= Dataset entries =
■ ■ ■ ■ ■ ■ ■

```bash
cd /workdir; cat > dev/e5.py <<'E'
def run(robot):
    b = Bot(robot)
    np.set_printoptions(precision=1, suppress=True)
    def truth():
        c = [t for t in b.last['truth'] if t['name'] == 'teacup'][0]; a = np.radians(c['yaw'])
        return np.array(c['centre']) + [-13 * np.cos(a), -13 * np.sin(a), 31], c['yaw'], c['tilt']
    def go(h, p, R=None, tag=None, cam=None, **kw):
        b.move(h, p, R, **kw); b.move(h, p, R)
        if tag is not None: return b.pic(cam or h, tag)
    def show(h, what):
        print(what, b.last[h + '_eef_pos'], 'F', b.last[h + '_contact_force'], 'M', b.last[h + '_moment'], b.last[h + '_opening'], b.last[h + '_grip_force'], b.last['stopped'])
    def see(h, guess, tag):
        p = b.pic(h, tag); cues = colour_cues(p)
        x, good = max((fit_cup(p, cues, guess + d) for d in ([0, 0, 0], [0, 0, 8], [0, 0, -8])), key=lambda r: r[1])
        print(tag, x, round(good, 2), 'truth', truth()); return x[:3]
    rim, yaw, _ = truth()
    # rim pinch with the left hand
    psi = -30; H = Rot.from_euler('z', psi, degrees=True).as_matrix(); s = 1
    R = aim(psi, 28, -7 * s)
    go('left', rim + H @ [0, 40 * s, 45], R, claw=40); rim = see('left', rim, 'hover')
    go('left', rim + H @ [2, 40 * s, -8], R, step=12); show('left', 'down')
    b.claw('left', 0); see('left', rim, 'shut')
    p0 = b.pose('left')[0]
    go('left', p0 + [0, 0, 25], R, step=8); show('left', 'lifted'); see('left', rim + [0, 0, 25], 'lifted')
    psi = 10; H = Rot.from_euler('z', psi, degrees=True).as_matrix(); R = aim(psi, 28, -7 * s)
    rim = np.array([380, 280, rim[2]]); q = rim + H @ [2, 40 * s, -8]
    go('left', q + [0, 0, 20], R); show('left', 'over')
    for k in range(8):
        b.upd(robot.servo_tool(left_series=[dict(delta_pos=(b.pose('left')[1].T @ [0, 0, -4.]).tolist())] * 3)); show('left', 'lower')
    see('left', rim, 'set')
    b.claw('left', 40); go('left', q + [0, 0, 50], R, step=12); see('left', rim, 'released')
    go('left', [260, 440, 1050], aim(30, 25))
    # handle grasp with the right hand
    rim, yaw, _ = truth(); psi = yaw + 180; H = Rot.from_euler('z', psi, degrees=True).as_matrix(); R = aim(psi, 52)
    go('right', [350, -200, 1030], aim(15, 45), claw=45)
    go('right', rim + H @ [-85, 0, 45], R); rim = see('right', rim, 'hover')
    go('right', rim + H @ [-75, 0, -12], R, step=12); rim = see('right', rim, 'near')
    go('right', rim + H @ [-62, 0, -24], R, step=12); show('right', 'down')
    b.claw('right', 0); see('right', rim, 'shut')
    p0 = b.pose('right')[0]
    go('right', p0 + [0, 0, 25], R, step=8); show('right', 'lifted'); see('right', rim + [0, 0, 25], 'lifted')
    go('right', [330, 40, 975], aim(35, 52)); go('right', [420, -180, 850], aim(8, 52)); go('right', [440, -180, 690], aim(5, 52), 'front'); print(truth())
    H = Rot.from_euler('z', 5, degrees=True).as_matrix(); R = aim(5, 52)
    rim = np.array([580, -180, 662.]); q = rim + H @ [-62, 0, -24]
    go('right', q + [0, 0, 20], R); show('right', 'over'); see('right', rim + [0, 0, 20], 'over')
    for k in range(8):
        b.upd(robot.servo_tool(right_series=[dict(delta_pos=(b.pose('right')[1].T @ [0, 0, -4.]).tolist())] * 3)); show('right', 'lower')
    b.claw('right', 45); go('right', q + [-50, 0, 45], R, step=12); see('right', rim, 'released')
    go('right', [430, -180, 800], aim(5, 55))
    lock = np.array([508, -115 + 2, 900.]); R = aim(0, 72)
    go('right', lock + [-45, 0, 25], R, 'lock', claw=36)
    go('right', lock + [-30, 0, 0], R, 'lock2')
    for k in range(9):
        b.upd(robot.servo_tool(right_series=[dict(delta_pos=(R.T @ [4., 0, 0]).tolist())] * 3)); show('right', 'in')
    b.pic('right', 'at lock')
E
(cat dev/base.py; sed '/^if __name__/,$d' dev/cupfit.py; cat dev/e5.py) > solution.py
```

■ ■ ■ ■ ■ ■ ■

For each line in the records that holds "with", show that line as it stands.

    # rim pinch with the left hand
    # handle grasp with the right hand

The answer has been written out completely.